NFL going virtual for the upcoming draft

NFL Draft

FILE – In this April 25, 2019, file photo, NFL Commissioner Roger Goodell speaks ahead of the first round at the NFL football draft in Nashville, Tenn. In a memo sent to the 32 teams Monday, April 6, 2020, and obtained by The Associated Press, NFL Commissioner Roger Goodell outlined procedures for the April 23-25 draft. The guidelines include no group gatherings. (AP Photo/Steve Helber, FIle)

The NFL draft will be conducted in a virtual format, with team personnel working from their homes.

In a memo sent to the 32 teams Monday and obtained by The Associated Press, NFL Commissioner Roger Goodell outlined procedures for the April 23-25 draft. The guidelines include no group gatherings.

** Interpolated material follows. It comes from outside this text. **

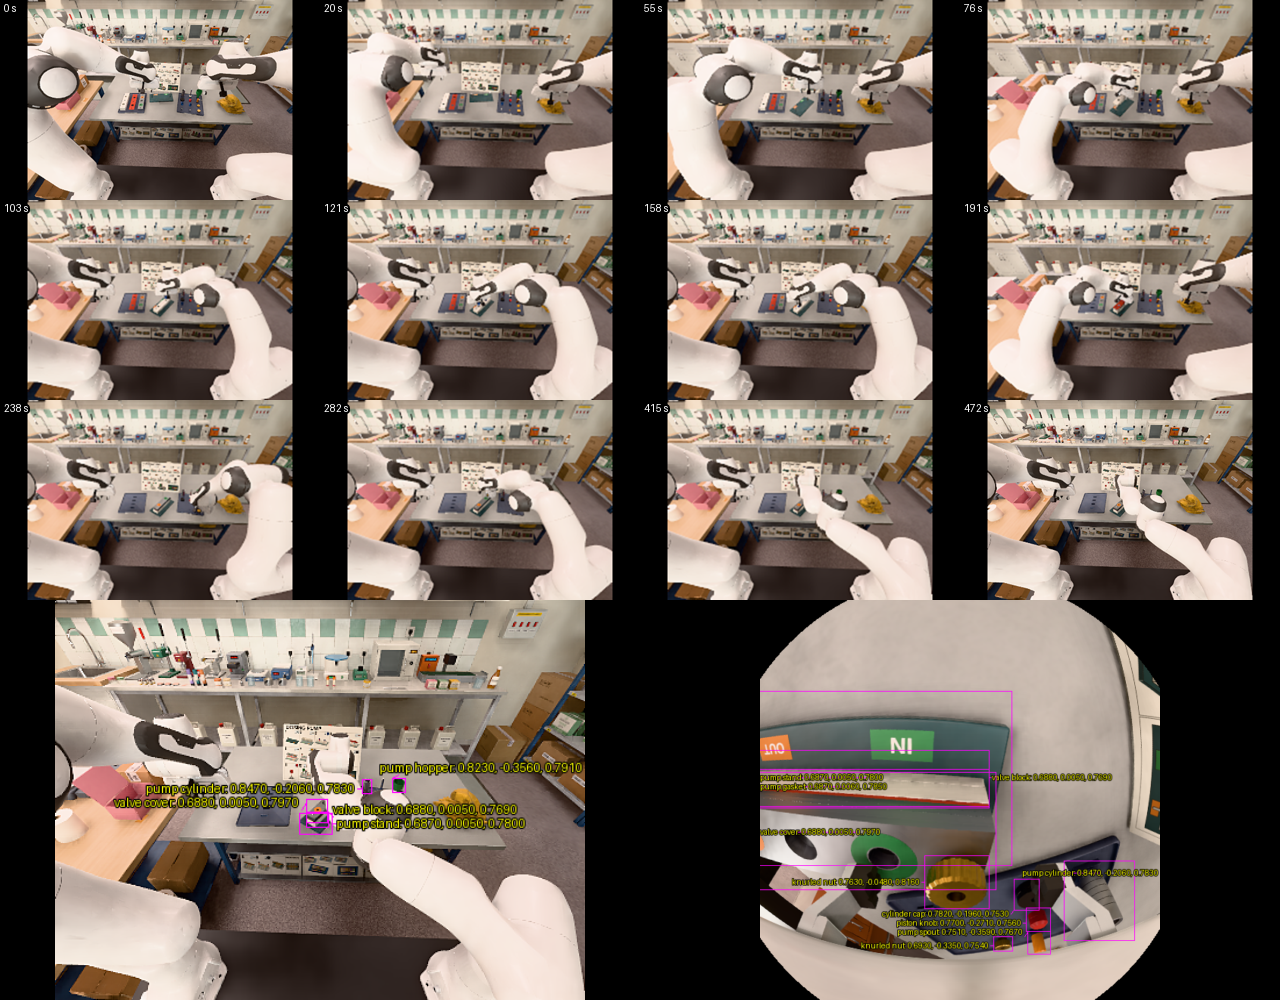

“We have reviewed this matter in the past few days with both the competition committee and CEC (a group of league executives),” Goodell wrote, “and this will confirm that clubs will conduct their draft operations remotely, with club personnel separately located in their homes.”

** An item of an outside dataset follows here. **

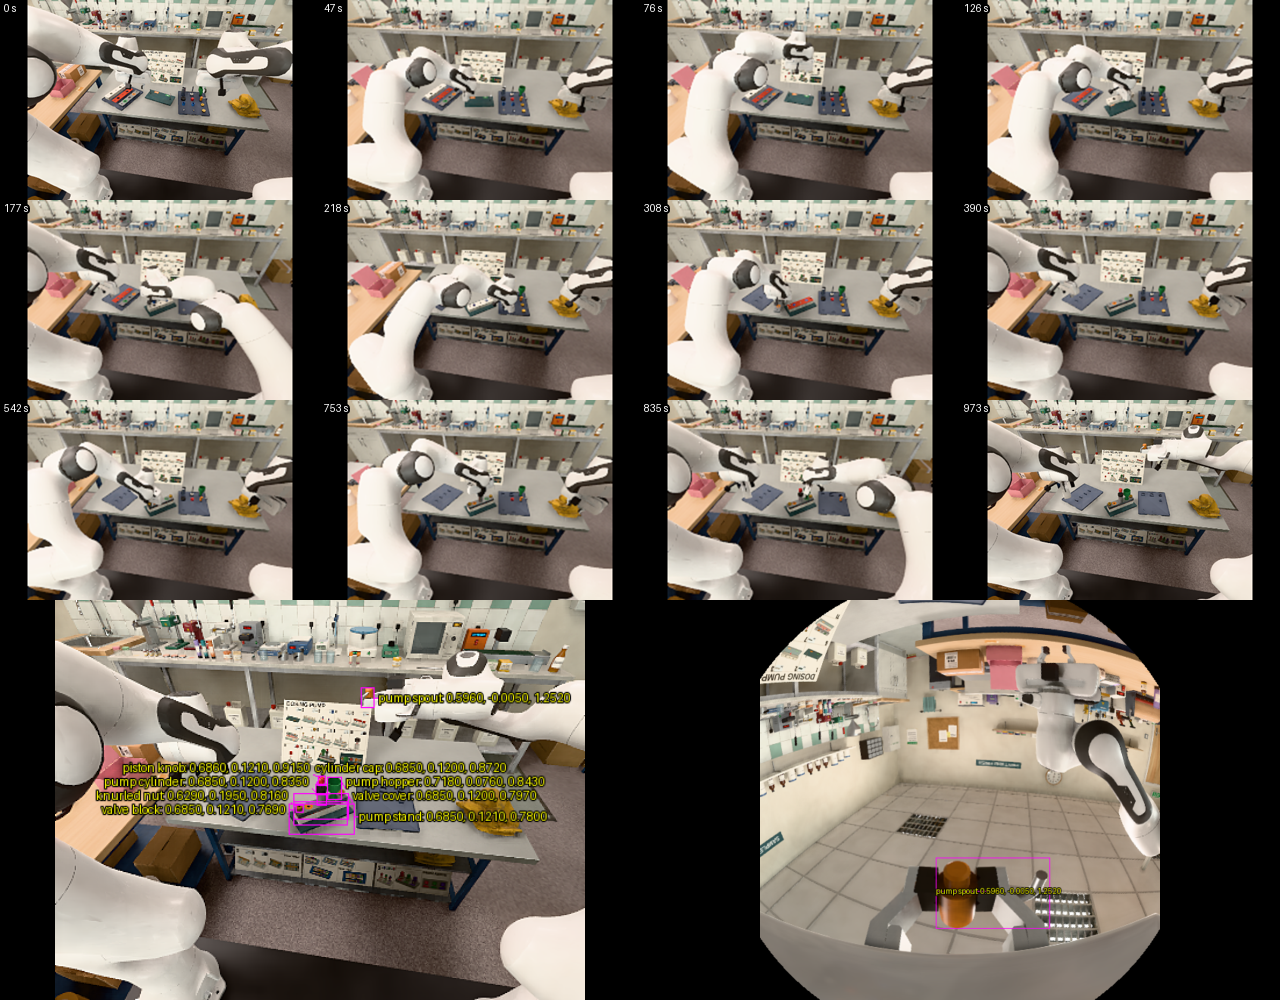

All team facilities were closed on March 26 and Goodell has ordered them to remain shut indefinitely.

“We will reopen facilities when it is safe to do so based on medical and public health advice, and in compliance with government mandates,” he wrote.

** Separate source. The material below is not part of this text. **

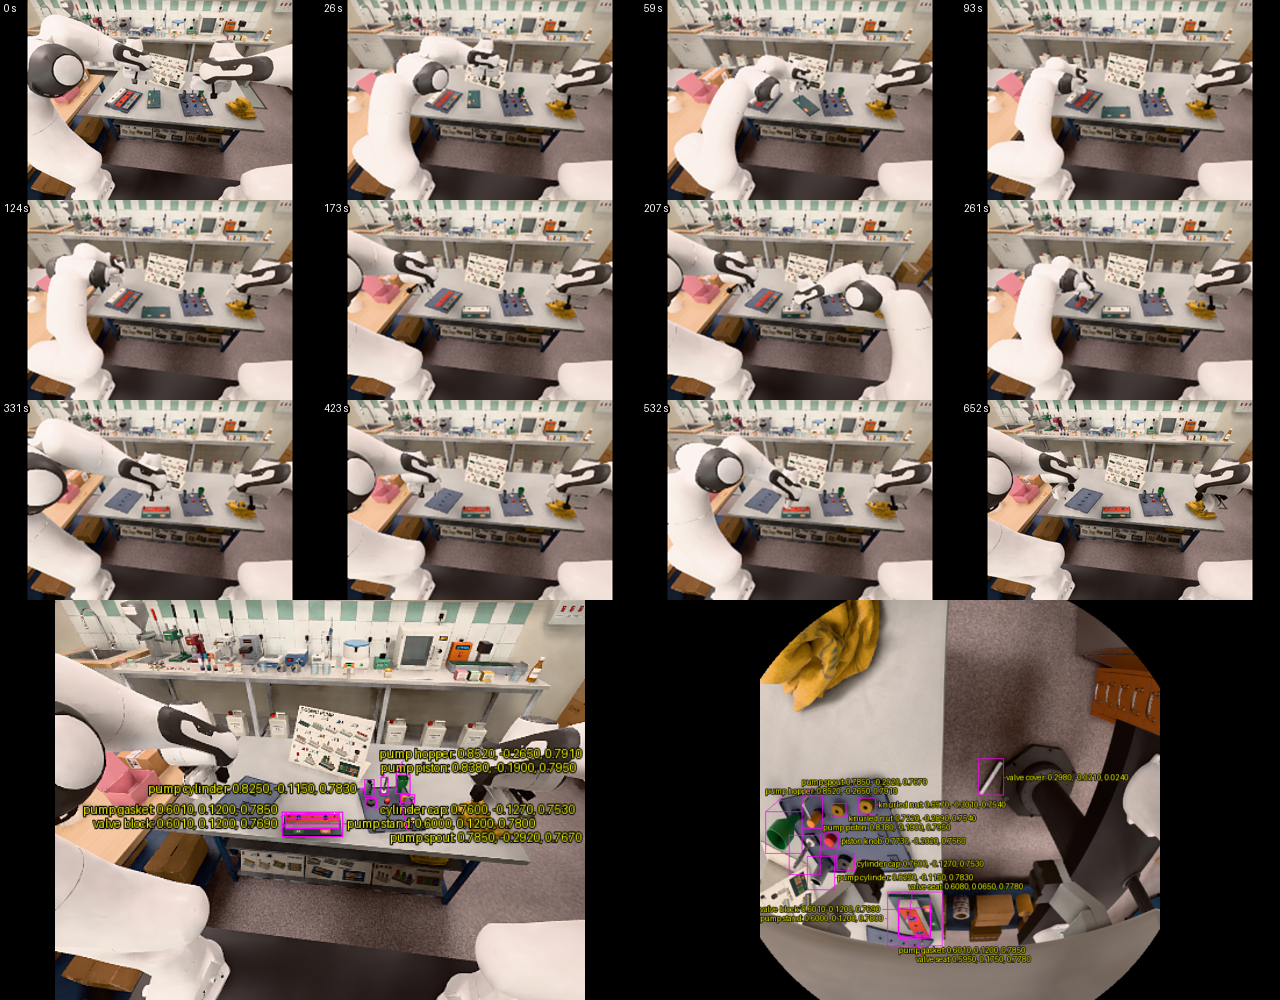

The draft originally was scheduled to be held in Las Vegas, but the NFL canceled all public events last month as a safeguard against the coronavirus. On Monday, Goodell instructed the teams on how they should plan to make their selections.

“We have made this decision for several reasons,” he wrote. “All clubs will not have access to their facilities, which is contrary to the fundamental equity principle that all clubs operate in a consistent and fair way.

“Moreover, we want all NFL personnel to comply with government directives and to model safe and appropriate health practices. Our staff will carry out its responsibilities in the same way, operating in separate locations outside of our offices. And after consulting with medical advisers, we cannot identify an alternative that is preferable from a medical or public health perspective, given the varying needs of clubs, the need properly to screen participants, and the unique risk factors that individual club employees may face.”

Several team general managers had sought a delay in the draft, basically citing an unfair playing field. But the owners pushed for the draft, the NFL’s biggest offseason event, to take place as scheduled. It is up to each team to ensure not only safe and healthy conditions, but to offset any perceived competitive imbalance under the guidelines set forth by Goodell.

“We are operating in an environment unlike anything we have experienced before,” Goodell added, “one that requires flexibility, patience, and cooperation.”

Plans for televising the draft have not been finalized, though it is expected that ESPN and NFL Network will do so, perhaps in a joint effort.